Não me interpretem mal. Eu gosto de ter coisas, gosto de ganhar dinheiro e gosto de trabalhar. Mas também me julgo capaz de viver com menos e de ter menos coisas, se viver com muito e ter muitas coisas me roubar coisas imateriais que considero essenciais. Não caio no erro de considerar que o dinheiro é dispensável, que o trabalho é todo igual ou que consumir é abominável. Mas acredito no bom senso e na modéstia.

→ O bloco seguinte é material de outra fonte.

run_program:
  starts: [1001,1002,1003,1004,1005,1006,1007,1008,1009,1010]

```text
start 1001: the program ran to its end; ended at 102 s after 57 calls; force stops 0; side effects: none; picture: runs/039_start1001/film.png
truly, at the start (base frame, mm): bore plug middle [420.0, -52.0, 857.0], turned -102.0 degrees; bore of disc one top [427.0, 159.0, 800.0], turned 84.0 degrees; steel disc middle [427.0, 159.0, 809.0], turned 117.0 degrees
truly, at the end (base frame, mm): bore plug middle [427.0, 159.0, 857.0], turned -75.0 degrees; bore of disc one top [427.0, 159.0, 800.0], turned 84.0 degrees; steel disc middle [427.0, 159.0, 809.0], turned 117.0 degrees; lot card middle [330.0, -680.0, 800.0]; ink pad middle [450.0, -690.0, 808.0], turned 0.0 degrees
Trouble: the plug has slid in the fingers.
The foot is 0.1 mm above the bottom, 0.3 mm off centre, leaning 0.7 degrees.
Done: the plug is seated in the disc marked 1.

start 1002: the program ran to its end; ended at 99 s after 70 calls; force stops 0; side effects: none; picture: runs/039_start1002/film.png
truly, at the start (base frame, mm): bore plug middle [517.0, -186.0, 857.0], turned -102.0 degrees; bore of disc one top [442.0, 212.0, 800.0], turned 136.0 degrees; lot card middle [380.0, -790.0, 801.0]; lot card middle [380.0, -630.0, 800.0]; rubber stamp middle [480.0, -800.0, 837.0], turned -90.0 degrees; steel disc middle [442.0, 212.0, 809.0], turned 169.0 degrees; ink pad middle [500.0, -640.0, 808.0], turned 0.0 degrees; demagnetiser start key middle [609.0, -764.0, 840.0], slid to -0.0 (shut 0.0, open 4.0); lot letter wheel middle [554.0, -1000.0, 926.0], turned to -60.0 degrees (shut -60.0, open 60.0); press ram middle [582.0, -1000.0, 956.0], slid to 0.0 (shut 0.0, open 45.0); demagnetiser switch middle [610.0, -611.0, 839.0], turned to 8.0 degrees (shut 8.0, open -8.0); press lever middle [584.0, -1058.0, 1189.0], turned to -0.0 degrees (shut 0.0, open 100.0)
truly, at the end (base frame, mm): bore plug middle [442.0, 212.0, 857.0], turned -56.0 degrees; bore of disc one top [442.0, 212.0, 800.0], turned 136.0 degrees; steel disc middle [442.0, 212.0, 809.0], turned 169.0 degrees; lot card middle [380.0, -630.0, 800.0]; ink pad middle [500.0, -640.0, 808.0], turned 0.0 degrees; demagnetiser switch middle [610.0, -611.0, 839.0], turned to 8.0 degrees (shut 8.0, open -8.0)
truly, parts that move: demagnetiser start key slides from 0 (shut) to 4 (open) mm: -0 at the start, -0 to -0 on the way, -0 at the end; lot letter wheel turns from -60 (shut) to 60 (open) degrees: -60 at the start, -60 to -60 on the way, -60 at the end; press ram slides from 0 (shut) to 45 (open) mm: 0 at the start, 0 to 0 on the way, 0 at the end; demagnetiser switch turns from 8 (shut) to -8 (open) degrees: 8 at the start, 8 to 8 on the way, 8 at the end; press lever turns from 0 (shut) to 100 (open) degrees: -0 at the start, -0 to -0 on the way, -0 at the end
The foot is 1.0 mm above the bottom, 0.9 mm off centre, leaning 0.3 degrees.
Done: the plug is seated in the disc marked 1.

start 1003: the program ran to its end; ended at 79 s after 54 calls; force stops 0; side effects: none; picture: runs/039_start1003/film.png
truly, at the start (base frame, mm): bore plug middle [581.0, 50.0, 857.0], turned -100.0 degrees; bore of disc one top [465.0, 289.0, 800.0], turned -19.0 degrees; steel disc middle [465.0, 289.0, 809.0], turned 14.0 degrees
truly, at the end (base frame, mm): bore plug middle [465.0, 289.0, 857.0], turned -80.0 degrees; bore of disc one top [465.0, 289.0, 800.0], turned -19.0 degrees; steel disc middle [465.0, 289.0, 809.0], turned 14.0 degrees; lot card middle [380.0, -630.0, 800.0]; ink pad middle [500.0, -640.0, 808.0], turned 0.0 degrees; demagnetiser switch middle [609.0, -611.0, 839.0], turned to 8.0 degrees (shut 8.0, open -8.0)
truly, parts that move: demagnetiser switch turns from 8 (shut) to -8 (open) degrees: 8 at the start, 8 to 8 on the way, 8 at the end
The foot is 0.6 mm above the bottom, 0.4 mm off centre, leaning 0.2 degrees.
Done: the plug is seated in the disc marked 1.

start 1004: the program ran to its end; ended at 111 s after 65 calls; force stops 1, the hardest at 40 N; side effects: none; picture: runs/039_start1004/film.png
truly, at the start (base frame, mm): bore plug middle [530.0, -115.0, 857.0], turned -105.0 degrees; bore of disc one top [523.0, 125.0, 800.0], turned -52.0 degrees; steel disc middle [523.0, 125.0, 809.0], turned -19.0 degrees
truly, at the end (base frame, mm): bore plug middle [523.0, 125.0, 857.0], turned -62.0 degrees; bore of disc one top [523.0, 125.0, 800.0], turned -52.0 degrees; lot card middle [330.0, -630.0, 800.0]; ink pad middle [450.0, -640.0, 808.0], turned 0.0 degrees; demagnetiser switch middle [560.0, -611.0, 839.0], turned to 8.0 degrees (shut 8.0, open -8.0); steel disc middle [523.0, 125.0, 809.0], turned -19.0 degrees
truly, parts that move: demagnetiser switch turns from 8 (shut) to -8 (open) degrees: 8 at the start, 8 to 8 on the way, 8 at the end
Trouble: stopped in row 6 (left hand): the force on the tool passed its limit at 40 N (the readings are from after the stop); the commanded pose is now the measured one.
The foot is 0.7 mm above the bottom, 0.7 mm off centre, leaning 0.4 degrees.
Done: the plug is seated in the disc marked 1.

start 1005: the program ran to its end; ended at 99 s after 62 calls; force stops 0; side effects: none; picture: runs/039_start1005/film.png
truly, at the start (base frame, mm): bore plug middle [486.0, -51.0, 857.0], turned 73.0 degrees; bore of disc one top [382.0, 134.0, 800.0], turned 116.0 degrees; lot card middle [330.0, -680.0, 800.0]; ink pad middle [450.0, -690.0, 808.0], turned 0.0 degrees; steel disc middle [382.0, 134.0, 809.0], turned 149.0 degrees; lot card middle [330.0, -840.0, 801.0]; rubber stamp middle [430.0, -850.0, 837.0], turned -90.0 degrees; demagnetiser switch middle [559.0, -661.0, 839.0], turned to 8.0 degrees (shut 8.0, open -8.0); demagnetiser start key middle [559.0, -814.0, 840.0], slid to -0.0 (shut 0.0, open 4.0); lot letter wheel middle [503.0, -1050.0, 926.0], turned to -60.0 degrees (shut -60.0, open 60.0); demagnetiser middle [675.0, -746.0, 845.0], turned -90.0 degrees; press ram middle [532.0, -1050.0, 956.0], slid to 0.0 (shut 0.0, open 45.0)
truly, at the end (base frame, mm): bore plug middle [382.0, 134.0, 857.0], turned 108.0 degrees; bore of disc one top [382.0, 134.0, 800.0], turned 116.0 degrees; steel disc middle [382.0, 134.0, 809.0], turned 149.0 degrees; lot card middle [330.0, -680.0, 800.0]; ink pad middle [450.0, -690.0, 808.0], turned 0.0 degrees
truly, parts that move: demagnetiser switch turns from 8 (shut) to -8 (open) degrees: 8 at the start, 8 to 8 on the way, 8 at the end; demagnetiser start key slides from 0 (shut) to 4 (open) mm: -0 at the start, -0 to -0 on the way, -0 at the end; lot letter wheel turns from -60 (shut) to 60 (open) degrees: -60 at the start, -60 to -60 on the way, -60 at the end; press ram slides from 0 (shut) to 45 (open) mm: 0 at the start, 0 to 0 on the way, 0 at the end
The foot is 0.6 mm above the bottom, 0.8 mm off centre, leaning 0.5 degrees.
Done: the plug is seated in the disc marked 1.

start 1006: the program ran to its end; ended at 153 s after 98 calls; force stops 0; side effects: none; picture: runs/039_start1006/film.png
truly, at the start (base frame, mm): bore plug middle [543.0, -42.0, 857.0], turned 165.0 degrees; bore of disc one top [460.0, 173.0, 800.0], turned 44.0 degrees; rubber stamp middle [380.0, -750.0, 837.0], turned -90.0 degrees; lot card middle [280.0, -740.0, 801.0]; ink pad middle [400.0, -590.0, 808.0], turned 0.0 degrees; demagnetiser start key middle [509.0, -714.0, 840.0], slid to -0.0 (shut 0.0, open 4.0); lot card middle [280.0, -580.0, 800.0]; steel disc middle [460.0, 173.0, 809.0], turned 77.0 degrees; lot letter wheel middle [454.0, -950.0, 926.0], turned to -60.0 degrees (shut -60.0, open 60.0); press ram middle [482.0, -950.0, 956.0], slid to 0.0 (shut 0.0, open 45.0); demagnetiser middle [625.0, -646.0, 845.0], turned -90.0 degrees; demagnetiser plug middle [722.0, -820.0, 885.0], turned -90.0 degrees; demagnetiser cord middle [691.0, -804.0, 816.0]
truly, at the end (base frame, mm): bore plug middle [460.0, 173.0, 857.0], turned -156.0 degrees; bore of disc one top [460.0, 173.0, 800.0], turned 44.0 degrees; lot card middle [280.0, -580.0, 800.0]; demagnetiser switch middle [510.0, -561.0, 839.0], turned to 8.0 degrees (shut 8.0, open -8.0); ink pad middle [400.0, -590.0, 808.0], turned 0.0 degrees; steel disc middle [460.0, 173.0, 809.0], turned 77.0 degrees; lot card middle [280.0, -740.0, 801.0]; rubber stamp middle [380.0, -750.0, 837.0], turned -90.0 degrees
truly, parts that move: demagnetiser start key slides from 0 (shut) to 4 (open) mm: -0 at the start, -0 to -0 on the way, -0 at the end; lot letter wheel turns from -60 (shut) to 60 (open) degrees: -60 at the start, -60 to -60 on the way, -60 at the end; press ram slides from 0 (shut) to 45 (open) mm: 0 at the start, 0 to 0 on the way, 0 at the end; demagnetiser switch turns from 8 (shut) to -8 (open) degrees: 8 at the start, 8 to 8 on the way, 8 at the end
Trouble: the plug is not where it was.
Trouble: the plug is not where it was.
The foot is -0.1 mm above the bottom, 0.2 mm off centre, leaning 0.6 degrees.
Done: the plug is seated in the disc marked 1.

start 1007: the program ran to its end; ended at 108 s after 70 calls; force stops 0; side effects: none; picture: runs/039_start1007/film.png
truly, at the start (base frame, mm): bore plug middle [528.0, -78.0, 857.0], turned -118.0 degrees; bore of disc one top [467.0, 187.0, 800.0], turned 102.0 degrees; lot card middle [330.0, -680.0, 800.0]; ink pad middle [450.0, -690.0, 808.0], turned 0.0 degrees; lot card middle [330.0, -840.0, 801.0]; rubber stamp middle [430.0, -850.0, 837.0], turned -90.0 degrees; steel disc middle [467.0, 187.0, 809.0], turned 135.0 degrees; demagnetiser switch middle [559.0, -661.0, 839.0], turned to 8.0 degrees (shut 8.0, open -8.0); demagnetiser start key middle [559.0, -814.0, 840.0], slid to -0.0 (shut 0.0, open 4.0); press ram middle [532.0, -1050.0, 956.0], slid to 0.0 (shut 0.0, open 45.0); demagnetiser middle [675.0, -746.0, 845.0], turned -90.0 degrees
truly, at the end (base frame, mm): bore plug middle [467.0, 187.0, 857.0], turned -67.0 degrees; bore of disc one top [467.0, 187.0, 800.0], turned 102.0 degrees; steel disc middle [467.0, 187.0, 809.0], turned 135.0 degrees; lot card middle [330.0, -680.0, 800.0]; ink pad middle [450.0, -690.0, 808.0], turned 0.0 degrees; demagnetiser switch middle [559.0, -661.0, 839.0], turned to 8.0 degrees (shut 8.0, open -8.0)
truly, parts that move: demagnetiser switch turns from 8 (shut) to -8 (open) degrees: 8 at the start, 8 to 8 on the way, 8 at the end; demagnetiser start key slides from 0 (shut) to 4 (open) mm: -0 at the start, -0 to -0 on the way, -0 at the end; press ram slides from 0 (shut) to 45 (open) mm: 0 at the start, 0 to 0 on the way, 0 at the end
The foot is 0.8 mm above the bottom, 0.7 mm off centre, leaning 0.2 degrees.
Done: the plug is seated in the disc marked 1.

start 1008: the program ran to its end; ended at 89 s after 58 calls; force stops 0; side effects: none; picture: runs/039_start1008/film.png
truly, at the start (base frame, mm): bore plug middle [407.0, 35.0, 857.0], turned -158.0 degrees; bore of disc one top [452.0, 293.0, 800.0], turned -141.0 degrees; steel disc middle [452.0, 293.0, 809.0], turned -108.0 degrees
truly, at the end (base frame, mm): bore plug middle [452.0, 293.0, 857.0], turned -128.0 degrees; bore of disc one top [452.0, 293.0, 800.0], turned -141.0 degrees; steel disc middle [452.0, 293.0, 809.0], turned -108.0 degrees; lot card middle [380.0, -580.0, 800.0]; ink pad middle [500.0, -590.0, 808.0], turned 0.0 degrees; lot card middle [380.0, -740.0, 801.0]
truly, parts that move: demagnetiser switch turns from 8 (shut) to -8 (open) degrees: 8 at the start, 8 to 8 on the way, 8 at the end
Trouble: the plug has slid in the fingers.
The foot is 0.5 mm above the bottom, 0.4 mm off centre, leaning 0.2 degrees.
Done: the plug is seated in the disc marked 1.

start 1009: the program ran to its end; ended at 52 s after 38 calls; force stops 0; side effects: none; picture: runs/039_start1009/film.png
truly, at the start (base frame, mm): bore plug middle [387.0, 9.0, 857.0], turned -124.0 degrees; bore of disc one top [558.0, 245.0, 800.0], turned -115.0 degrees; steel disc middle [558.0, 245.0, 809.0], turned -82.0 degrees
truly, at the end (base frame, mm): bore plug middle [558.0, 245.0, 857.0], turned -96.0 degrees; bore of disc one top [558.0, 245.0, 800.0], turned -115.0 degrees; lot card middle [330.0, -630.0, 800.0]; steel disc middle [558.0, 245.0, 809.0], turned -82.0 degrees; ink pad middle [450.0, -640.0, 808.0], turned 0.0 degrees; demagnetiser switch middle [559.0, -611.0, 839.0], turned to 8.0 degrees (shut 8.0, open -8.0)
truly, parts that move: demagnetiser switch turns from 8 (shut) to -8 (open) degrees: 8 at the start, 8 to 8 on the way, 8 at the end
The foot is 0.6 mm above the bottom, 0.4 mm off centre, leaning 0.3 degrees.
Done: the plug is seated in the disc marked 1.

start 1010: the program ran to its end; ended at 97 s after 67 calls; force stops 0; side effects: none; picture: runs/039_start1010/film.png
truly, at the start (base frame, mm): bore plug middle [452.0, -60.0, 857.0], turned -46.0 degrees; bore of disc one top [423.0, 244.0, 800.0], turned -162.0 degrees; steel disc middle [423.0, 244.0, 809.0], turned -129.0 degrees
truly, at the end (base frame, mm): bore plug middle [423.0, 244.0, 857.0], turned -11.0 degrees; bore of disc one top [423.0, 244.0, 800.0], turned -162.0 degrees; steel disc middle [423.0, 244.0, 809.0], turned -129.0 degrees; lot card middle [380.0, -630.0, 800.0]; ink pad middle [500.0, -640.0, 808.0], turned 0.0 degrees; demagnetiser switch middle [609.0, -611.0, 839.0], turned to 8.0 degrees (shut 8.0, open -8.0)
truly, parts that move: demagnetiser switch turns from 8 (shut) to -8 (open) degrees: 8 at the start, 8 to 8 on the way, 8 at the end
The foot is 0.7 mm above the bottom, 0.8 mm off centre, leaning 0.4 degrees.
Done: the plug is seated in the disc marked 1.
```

A história é antiga, mas ouvi-a recentemente pela voz do P. Carlos Azevedo Mendes. Conta-se que um professor universitário levou para a sala de aula alguns objectos com os quais pretendia apresentar aos seus alunos uma experiência que se assemelhava à vida de cada um. Os objectos eram: pedras grandes, pedras pequenas, areia, água e uma garrafa de vidro com boca grande. No início da aula, colocou uma pedra grande dentro da garrafa e perguntou aos alunos se ainda cabiam mais. Face à resposta positiva, foi enchendo a garrafa com as pedras grandes até que não coubesse mais. Depois, foi deitando pedras pequenas e areia na garrafa, que lá cabiam nos intervalos das pedras grandes. No fim, despejou a água dentro da garrafa. Coube tudo. E perguntou aos alunos o que significava aquilo. Um aluno respondeu que há sempre tempo para tudo, mesmo quando achamos que temos tempo para mais, conseguimos sempre arranjar mais algum. E o professor esclareceu: o que lhes queria, de facto, demonstrar era que, na vida, algumas coisas devem ter prioridade; que se tivesse primeiro enchido a garrafa com água e depois com areia, já não restaria espaço para as pedras grandes ou, se restasse, a água transbordaria. E o leitor pergunta agora: e o trabalho? E o dinheiro? São água e areia. Se as nossas prioridades não forem o trabalho e o dinheiro, cabe tudo nas nossas vidas.
O que tem isto a ver com o capitalismo e o lucro? Tudo. O capitalismo e o lucro não têm nada de errado. Nada. Mas sem moral, sem dignidade e sem fecundidade, não há capitalismo algum. Fica só a selva.